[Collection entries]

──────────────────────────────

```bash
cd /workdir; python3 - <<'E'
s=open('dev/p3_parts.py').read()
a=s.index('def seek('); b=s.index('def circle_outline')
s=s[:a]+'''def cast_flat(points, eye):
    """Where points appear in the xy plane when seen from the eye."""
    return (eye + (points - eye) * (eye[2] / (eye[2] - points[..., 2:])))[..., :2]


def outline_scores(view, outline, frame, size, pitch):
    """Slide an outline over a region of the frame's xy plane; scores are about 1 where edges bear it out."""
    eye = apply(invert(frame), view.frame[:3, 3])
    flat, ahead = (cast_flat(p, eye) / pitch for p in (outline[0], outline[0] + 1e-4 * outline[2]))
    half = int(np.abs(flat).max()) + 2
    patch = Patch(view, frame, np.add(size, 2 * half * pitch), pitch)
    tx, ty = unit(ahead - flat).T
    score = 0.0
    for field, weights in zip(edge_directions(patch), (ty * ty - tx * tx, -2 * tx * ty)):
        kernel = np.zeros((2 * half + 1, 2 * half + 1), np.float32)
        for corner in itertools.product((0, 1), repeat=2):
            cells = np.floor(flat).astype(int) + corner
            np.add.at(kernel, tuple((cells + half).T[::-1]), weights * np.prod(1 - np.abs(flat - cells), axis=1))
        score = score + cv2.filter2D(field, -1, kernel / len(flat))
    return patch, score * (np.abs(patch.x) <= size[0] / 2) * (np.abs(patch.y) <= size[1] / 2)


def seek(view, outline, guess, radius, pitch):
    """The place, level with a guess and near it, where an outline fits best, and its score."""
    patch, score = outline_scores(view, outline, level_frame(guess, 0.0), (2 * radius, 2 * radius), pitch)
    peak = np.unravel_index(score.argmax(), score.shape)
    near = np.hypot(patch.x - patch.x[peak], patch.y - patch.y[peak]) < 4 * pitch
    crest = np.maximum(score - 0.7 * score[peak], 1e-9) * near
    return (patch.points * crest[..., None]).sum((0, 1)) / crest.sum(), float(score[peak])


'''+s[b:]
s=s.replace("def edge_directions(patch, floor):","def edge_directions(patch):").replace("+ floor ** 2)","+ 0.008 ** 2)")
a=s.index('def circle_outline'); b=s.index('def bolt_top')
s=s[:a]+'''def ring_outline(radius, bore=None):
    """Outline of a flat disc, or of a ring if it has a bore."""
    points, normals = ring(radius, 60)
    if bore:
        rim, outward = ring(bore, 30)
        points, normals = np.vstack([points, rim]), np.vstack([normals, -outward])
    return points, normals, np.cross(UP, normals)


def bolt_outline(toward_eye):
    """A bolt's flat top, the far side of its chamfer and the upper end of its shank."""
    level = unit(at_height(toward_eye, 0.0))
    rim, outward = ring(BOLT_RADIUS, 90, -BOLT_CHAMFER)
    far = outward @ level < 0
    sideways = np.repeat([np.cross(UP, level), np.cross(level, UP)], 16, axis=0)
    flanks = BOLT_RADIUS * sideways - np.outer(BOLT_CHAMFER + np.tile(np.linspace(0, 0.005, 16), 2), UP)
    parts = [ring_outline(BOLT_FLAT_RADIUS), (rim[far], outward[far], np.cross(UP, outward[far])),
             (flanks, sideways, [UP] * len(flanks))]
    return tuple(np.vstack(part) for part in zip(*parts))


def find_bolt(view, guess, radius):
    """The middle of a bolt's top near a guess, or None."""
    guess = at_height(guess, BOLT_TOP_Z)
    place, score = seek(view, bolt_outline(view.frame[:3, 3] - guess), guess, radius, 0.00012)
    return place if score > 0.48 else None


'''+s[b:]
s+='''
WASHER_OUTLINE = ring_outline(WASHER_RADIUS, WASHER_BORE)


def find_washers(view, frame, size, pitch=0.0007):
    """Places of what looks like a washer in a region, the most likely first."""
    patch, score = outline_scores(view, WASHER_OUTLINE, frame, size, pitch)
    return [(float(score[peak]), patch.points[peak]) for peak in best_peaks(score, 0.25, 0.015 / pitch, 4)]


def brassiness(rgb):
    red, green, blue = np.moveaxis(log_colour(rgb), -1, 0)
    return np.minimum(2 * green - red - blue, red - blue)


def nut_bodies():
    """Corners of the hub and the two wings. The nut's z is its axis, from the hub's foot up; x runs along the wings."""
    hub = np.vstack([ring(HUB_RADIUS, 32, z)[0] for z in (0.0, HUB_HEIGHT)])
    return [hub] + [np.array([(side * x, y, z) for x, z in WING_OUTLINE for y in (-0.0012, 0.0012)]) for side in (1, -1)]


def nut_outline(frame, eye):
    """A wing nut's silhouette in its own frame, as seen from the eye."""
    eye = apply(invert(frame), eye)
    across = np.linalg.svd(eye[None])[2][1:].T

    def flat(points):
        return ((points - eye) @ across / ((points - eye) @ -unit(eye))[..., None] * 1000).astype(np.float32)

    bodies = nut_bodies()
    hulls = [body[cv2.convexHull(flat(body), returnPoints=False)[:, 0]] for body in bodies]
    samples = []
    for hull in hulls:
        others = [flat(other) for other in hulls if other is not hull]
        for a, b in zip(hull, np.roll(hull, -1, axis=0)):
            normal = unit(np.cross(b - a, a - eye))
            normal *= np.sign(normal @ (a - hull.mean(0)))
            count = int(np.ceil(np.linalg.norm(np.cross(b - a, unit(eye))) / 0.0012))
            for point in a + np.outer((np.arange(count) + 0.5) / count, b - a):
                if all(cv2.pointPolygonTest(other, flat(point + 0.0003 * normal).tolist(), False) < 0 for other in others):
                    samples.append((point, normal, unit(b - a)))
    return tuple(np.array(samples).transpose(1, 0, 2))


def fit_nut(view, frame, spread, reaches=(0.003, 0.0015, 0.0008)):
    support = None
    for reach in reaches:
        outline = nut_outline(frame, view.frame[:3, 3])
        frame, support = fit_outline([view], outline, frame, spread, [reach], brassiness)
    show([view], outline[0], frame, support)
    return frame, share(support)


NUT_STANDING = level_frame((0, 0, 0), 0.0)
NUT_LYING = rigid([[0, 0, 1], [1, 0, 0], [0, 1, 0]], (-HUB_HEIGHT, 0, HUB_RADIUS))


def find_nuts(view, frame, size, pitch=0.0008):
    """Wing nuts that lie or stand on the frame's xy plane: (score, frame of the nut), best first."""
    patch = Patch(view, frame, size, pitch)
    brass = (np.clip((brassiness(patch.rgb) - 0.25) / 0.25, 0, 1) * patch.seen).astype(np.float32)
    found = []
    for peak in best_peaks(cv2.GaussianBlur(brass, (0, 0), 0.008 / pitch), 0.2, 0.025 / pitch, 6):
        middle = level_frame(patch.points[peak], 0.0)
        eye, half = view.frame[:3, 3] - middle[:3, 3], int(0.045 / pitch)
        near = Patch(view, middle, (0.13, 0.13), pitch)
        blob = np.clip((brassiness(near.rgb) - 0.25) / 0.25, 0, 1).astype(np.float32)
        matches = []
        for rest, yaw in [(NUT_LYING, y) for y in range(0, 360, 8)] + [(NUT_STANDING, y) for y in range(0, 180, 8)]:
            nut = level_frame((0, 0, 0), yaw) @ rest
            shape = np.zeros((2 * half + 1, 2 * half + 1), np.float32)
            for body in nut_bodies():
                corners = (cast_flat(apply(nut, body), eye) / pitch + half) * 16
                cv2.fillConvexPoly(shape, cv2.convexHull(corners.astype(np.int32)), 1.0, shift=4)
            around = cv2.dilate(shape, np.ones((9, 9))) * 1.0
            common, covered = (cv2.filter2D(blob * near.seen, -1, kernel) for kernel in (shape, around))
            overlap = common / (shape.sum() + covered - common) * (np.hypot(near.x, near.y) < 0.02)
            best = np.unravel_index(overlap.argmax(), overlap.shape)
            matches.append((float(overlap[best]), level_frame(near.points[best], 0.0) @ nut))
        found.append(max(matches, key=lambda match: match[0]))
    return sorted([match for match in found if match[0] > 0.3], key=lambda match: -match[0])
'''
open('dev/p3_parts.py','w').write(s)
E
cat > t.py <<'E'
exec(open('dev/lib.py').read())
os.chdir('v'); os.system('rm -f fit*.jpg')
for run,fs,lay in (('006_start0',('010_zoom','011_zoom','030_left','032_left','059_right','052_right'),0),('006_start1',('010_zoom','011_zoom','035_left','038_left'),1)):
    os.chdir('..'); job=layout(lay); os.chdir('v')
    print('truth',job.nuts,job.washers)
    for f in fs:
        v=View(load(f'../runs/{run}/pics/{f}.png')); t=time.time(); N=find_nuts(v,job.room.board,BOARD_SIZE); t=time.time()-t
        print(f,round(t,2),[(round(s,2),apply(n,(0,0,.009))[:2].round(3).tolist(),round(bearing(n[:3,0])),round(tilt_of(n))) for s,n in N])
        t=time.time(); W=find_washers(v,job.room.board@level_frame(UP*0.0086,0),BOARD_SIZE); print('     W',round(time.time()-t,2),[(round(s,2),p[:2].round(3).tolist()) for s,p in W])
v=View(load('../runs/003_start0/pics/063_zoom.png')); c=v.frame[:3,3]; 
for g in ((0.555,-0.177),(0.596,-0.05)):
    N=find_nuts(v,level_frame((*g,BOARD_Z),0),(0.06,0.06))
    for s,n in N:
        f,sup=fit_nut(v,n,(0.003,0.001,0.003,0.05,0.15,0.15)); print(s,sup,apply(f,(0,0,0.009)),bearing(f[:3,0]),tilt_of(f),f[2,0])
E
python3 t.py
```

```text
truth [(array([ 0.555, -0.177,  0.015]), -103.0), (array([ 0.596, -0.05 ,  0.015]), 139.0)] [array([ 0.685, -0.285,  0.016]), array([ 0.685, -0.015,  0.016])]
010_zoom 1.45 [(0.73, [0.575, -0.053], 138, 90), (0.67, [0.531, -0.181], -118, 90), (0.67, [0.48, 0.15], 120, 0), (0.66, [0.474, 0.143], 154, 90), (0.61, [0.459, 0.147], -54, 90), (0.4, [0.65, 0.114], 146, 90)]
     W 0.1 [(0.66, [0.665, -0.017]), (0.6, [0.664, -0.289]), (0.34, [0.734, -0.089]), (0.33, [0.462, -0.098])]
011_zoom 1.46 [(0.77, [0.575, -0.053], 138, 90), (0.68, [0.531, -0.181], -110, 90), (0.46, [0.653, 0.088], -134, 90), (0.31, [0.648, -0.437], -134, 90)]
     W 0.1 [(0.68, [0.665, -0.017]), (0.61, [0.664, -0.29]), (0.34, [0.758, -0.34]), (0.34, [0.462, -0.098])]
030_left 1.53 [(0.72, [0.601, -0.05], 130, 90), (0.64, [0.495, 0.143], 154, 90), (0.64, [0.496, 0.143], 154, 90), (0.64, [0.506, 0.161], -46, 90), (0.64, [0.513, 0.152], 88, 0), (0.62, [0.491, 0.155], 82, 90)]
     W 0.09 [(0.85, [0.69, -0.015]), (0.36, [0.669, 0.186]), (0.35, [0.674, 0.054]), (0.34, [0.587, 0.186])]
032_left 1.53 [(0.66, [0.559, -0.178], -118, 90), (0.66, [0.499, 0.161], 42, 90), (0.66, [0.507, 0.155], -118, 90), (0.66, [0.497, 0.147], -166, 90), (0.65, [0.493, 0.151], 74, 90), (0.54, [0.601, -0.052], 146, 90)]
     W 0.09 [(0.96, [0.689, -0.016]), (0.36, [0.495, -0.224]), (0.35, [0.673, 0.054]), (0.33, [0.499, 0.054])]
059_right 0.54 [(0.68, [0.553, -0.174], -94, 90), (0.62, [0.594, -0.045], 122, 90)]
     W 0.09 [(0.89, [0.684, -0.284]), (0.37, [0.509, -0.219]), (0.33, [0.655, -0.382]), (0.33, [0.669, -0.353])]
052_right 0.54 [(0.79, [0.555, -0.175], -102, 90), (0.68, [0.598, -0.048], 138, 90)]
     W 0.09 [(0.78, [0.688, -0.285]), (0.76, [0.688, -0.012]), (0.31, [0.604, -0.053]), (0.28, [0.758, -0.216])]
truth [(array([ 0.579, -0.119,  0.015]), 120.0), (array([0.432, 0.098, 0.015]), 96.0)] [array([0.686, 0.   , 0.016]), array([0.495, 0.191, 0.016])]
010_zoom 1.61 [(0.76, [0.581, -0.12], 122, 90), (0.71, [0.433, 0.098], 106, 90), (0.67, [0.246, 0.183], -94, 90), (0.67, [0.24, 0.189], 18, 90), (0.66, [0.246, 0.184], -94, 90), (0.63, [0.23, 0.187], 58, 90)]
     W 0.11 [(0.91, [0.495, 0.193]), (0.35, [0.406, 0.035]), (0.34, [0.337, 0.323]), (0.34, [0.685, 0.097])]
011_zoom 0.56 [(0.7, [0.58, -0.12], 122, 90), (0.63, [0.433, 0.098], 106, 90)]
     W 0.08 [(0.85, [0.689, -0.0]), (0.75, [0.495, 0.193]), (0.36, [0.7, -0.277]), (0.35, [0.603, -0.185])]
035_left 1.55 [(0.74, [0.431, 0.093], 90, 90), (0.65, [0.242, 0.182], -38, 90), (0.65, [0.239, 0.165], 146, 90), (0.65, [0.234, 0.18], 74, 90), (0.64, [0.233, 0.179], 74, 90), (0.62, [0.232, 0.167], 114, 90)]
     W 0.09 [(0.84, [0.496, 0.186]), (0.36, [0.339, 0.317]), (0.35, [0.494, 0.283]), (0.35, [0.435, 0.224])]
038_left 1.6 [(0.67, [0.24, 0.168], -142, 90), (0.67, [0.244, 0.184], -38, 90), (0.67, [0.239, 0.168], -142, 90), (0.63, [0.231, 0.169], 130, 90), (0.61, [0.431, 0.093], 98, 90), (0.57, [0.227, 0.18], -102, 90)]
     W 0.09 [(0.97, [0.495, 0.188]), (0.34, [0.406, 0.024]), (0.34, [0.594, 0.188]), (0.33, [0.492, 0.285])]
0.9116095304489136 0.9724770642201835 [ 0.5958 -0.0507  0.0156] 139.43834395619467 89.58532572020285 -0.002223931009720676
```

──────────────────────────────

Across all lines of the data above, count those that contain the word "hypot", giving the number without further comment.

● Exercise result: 2